Who are these guys, anyway? An astonishing number of them have "unusual" academic credentials. Take my friend Don. He went off to college at age 18, for the first time leaving his West Virginia home behind. A scholarship program lined his pockets with cash, enough to pay for tuition, room, and board for a full year. Cash - not a safer University credit of some sort.

A semester later he was out, expelled for non-payment of all fees and total academic failure, with an Animal House GPA of exactly 0.0. The cash funded parties; the late nights interfered with classes. His one chance at a sheepskin collapsed, doomed by the teenage immaturity that all of us muddle through, with varying degrees of success.

Today he's a successful engineer. He managed to apprentice himself to a startup, and then to parley that job into others where his skills showed through, and where enlightened bosses valued his design flair despite the handicap of no degree.

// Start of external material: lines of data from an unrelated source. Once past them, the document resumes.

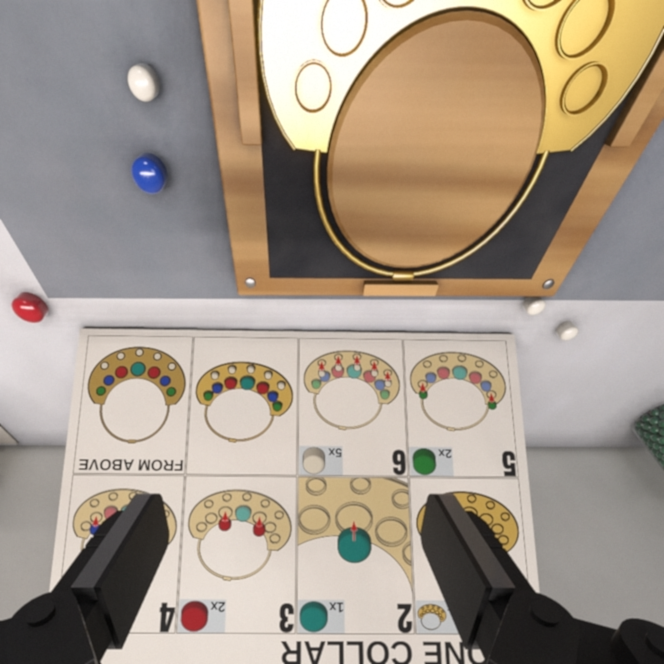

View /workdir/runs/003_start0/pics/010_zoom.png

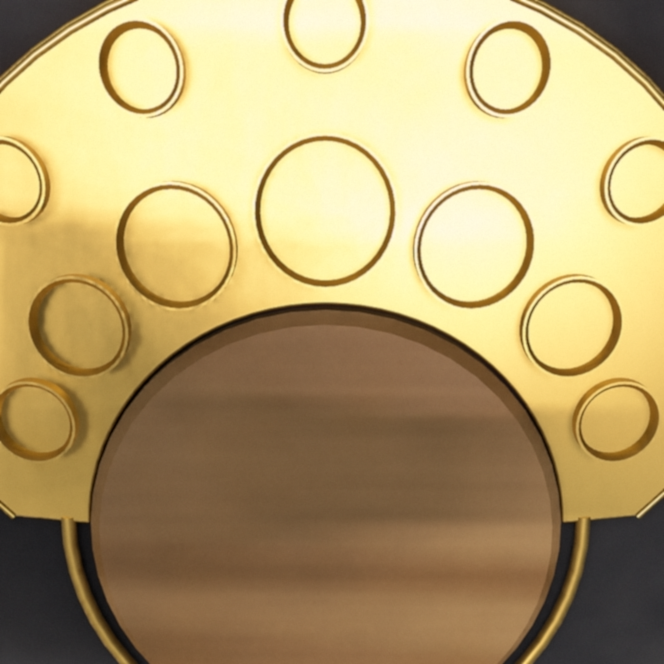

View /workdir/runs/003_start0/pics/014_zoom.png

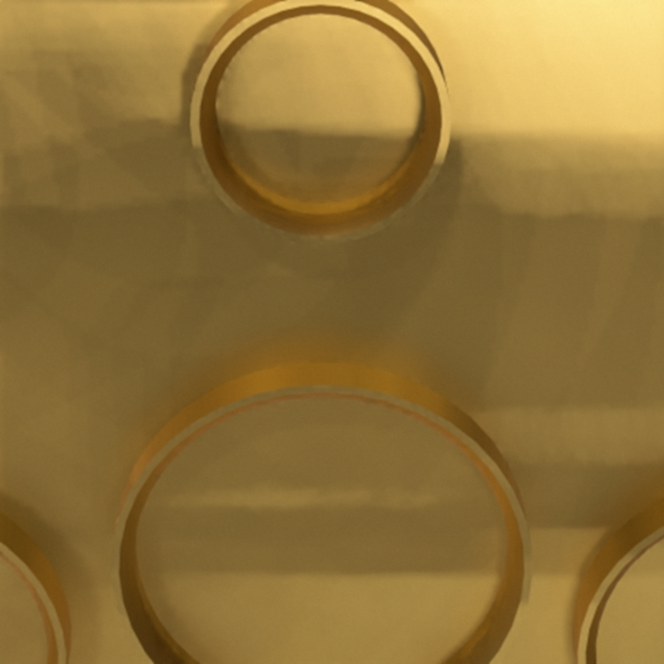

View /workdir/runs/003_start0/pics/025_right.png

Then there's my dad who breezed through MIT on a full scholarship. Graduating with a feeling that his prestigious degree made him oh-so-very special he started working at Grumman in 1950 as a mechanical engineer working on aircraft. To his shock and horror the company put him on the production line for six months, riveting airplanes together. This outfit put all new engineers in production to teach them the difference between theory and practicality. He came out of it with a new appreciation for what works, and for the problems associated with manufacturing.

What an enlightened way to introduce new graduates to the harsh realities of the physical world! A grizzled old machinist, hearing of my engineering desires while I was in high school, took me aside and warned me never to be like "those" engineers who designed stuff that couldn't be built.

Experience is a critical part of the engineering education, one that's pretty much impossible to impart in the environment of a university. You really don't know much about programming till you've completely hosed a 10,000 line project, and you know little about hardware till you've designed, built, and somehow troubleshot a complex board. We're still much like the blacksmith of old, who started his career as an apprentice, and who ends it working with apprentices, training them over the truth of a hot fire. Book learning is very important, but in the end we're paid for what we can do.

In my career I've worked with lots of engineers, most with sheepskins, but many without. Both groups have had winners and losers. The non-degreed folks, though, generally come up a very different path, earning their "engineering" title only after years as a technician. This career path has a tremendous amount of value, as it's tempered in the forge of hands-on experience, far more than gathered in a handful of school lab classes.

Technicians are masters of making things. They are expert solderers - something far too few engineers ever master. A good tech can burn a PAL, assemble a board, and use a milling machine. The best - those bound for an engineering career - are wonderfully adept troubleshooters, masters of the scope. Since technicians spend their lives daily working intimately with circuits, some develop an uncanny understanding of electronic behavior.

In college we learn theory at the expense of practical things. Yet I recently surveyed several graduate engineers and found none could integrate a simple function. None remembered much about the transfer function of a transistor. What happened to all of that hard-learned theory?

Over the years I've hired many engineers with and without their bachelors, and have had some wonderful experiences with very smart, very hard working people who became engineers by the force of their will. Oddly, some of the best firmware folks I've worked with have degrees, but in English! Perhaps clear expression of ideas is universal, whether the language is English or C.

We're in a very young field, where a bit of the anarchy of the wild west still reigns. More so than in other professions we're judged on our ability and our performance. If you can crank working designs out at warp speed, then who cares what your scholastic record shows?